In comparison to its peers, Cash Converters is positioned favorably within the consumer finance sector. Competitors such as Money3 Corporation (ASX: MNY) and FlexiGroup (ASX: FXL) have also been navigating similar market dynamics, with Money3 reporting a revenue of A$150 million for FY2025 and FlexiGroup focusing on expanding its digital finance solutions. While Money3 has a market capitalisation of approximately A$200 million, Cash Converters' market cap is around A$300 million, reflecting its aggressive growth strategy and successful execution of store acquisitions. The recent acquisition of 36 franchise stores in H1 FY2026, including six from the Morris Group, positions Cash Converters as a formidable player in the franchise space, with a total of 656 stores across 15 countries.

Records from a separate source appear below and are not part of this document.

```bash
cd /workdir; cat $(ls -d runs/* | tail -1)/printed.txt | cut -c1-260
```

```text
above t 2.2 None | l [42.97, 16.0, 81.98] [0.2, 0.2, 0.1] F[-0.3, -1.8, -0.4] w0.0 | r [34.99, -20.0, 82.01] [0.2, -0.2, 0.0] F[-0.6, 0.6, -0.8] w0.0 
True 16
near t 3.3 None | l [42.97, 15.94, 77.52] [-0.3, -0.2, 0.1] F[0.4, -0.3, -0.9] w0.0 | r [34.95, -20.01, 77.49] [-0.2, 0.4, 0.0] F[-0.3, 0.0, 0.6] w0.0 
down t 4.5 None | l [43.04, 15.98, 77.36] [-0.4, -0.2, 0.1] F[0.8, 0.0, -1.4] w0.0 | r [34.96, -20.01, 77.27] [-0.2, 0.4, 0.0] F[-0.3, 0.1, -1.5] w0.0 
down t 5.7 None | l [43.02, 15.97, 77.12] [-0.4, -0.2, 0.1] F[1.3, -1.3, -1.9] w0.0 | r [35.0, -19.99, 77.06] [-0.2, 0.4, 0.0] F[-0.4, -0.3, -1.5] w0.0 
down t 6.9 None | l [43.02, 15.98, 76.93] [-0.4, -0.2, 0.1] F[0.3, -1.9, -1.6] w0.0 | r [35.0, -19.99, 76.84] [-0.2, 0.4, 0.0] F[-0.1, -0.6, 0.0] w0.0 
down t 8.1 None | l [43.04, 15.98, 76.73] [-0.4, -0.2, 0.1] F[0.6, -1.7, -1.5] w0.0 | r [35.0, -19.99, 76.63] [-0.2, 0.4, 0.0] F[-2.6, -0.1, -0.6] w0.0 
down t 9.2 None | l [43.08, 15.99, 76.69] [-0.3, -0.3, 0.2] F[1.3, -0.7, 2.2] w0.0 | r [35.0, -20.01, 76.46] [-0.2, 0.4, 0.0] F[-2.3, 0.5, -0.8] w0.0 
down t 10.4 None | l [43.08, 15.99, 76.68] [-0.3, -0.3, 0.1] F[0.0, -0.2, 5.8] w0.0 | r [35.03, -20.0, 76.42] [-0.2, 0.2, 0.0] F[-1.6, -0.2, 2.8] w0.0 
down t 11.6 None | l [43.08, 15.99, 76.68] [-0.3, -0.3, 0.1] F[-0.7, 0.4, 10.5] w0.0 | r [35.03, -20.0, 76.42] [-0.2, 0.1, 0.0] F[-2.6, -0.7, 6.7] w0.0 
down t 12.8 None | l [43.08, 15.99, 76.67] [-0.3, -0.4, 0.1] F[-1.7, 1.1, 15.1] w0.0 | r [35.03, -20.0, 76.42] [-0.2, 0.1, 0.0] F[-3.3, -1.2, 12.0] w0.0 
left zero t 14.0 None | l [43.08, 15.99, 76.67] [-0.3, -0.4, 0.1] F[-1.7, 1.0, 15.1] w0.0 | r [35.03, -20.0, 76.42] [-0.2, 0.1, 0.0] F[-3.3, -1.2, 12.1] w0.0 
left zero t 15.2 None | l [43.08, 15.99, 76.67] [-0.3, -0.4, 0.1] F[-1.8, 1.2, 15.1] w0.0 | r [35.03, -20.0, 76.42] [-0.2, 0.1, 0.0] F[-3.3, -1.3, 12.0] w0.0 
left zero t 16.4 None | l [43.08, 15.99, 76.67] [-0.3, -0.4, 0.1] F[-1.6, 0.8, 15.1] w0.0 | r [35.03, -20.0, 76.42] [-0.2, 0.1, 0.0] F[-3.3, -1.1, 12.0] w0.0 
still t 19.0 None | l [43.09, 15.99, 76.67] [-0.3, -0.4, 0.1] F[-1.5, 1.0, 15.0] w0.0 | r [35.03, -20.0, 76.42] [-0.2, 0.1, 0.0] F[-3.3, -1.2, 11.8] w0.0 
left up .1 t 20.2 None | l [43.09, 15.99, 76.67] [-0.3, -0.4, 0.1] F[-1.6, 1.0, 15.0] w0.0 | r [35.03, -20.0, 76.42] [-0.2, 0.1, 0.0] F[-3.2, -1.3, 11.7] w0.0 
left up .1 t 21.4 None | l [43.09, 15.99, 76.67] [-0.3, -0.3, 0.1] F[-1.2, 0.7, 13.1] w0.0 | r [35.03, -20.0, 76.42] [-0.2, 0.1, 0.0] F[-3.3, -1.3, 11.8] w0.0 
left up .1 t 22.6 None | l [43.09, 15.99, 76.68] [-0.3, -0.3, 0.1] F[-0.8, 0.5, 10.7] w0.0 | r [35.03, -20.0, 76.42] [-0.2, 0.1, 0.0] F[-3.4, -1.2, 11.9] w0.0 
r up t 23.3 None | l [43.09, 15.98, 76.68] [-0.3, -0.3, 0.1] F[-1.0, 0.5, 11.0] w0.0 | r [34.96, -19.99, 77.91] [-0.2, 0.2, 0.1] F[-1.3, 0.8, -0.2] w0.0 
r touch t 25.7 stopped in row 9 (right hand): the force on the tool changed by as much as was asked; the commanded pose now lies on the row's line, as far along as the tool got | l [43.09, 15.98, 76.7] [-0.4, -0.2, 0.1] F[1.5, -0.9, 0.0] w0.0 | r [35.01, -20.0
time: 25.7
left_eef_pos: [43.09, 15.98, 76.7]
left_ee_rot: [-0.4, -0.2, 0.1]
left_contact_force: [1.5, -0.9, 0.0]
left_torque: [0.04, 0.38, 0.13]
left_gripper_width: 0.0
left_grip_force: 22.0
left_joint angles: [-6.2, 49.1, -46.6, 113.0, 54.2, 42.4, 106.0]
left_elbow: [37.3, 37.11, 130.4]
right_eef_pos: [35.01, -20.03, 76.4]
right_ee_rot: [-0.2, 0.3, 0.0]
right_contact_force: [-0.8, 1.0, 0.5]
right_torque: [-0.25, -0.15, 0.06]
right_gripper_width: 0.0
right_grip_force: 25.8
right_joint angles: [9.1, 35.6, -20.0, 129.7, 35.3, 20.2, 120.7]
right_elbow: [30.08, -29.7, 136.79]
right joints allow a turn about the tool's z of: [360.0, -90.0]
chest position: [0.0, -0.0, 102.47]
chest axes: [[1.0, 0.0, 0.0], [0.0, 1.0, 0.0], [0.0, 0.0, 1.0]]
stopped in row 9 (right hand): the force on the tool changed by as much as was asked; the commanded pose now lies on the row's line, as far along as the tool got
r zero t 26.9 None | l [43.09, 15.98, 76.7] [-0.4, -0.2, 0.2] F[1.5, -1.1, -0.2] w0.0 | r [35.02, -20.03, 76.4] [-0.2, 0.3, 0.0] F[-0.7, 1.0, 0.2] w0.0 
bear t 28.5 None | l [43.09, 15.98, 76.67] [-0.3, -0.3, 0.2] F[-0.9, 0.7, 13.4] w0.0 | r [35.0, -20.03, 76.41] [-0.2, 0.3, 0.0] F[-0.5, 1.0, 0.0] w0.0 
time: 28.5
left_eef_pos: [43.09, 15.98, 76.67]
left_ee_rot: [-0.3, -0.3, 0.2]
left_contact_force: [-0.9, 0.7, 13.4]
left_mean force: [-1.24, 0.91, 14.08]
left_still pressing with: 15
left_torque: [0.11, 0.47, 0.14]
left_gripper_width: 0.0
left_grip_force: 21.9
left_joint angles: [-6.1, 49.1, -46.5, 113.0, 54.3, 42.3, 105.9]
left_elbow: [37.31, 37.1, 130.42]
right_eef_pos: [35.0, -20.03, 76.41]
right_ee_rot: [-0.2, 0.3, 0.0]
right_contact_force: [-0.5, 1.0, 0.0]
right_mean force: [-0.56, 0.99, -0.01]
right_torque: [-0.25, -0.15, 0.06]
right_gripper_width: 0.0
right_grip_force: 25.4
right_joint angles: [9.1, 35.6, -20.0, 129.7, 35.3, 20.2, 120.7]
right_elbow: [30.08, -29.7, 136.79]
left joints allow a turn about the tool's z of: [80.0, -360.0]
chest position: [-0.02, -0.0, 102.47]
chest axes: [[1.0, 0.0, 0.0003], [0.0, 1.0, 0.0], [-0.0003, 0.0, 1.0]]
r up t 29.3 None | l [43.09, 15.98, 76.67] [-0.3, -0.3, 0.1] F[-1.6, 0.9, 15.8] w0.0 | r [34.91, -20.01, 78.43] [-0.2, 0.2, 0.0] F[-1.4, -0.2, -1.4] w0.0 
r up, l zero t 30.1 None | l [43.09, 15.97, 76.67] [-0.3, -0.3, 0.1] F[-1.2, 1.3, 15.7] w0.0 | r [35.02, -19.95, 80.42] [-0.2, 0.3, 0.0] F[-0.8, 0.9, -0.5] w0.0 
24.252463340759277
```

The significance of these results for Cash Converters lies in its ability to create value through a dual strategy of enhancing its loan portfolio quality and expanding its store network. The ongoing transition to the Cashies Loan product not only aligns with market demands for more responsible lending but also mitigates risks associated with legacy loan books. The successful integration of newly acquired stores, coupled with a strong liquidity position, supports the company's growth trajectory and positions it well against competitors. As Cash Converters continues to execute its strategy, the focus will remain on scaling the Cashies Loan product and maintaining operational efficiencies, which are critical for sustaining growth and enhancing shareholder value in a competitive landscape.